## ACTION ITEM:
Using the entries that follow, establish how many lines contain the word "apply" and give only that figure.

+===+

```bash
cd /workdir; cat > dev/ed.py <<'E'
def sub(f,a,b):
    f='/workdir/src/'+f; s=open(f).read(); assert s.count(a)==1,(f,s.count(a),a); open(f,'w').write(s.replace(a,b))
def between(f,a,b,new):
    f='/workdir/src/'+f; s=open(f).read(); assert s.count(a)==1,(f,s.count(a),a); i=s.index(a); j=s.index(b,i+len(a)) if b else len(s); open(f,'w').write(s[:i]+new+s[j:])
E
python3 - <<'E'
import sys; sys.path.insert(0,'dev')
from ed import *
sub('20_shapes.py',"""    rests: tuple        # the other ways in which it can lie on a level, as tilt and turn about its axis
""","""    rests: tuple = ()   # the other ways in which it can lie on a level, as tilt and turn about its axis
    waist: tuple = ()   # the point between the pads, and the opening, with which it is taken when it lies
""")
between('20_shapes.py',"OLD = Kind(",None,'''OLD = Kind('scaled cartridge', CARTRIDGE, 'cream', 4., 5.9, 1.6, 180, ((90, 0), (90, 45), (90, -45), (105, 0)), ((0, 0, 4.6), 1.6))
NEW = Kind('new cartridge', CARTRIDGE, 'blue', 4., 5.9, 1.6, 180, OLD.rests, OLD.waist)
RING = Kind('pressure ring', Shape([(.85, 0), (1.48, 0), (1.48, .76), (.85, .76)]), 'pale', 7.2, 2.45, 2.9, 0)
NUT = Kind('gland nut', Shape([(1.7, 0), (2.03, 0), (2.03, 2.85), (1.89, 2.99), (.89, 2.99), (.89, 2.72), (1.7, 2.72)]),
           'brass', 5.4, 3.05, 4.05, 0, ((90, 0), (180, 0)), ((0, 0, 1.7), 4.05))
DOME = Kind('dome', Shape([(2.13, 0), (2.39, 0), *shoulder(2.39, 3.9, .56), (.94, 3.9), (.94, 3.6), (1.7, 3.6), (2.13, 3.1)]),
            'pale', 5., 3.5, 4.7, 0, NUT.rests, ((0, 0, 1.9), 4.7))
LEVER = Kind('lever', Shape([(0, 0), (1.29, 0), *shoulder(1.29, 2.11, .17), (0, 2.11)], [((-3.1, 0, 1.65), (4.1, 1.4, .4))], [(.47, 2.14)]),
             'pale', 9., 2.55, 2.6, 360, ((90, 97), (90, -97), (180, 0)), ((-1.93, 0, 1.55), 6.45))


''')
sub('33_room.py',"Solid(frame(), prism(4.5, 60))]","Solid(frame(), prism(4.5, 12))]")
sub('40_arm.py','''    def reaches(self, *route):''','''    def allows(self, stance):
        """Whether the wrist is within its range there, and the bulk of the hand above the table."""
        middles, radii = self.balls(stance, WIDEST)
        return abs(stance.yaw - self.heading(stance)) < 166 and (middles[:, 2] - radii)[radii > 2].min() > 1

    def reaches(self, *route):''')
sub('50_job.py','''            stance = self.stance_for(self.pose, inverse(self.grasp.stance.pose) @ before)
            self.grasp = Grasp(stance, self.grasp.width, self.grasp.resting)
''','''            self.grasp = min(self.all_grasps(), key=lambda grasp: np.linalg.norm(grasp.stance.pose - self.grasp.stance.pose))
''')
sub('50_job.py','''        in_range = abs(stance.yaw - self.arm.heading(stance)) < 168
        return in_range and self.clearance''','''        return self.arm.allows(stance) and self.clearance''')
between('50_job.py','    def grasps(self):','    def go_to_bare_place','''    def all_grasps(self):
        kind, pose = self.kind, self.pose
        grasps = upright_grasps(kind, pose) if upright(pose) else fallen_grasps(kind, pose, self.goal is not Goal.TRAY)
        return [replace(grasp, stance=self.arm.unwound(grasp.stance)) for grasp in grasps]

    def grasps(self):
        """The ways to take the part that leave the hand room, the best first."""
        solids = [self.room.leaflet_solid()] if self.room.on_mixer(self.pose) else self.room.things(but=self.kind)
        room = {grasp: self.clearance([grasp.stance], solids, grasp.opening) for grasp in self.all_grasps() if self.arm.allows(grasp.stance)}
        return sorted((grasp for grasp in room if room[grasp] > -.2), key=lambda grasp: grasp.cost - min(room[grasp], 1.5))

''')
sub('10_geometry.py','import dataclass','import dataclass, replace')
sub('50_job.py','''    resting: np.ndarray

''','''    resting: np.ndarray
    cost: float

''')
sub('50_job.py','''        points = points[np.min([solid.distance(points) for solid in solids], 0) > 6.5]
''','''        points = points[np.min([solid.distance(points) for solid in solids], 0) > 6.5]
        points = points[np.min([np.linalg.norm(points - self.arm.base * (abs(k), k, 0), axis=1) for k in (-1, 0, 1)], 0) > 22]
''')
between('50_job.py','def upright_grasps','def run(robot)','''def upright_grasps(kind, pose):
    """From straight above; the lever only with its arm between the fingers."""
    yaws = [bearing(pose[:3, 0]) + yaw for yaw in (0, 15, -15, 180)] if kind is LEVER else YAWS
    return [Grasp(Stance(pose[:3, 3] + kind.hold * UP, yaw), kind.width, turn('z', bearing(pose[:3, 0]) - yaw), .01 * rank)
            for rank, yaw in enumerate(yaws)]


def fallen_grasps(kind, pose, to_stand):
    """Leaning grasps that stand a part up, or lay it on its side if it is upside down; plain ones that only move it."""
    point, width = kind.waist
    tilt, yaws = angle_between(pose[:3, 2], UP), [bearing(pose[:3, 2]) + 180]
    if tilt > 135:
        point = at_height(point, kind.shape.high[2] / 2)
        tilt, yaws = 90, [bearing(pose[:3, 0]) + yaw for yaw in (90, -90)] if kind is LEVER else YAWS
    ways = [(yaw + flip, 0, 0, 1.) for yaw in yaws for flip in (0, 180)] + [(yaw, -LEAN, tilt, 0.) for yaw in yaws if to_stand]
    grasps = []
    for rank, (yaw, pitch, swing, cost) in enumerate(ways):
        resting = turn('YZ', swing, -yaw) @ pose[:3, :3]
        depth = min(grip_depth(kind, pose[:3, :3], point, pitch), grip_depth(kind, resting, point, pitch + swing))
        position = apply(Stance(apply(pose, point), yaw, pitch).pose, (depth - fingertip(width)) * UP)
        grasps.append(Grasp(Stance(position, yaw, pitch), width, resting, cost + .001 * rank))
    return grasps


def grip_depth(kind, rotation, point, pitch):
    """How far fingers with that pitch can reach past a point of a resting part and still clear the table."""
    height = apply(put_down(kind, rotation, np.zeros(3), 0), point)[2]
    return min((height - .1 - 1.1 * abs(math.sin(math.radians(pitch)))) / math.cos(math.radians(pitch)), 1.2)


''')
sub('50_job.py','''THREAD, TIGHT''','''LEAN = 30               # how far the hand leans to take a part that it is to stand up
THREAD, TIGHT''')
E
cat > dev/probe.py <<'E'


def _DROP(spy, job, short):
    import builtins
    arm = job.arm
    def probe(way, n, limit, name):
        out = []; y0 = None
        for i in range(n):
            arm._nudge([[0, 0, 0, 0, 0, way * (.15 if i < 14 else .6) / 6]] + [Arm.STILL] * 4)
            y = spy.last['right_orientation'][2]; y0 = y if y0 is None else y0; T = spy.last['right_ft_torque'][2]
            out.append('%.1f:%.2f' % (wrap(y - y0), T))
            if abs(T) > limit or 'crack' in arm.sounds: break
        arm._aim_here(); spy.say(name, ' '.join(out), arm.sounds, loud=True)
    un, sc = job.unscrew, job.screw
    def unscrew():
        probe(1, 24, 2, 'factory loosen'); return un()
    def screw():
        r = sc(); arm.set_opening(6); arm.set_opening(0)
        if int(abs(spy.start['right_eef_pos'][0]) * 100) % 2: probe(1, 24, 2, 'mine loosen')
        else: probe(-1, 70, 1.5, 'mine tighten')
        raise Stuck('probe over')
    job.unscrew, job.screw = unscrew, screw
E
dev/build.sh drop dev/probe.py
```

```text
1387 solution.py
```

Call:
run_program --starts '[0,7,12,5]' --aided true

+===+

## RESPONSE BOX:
2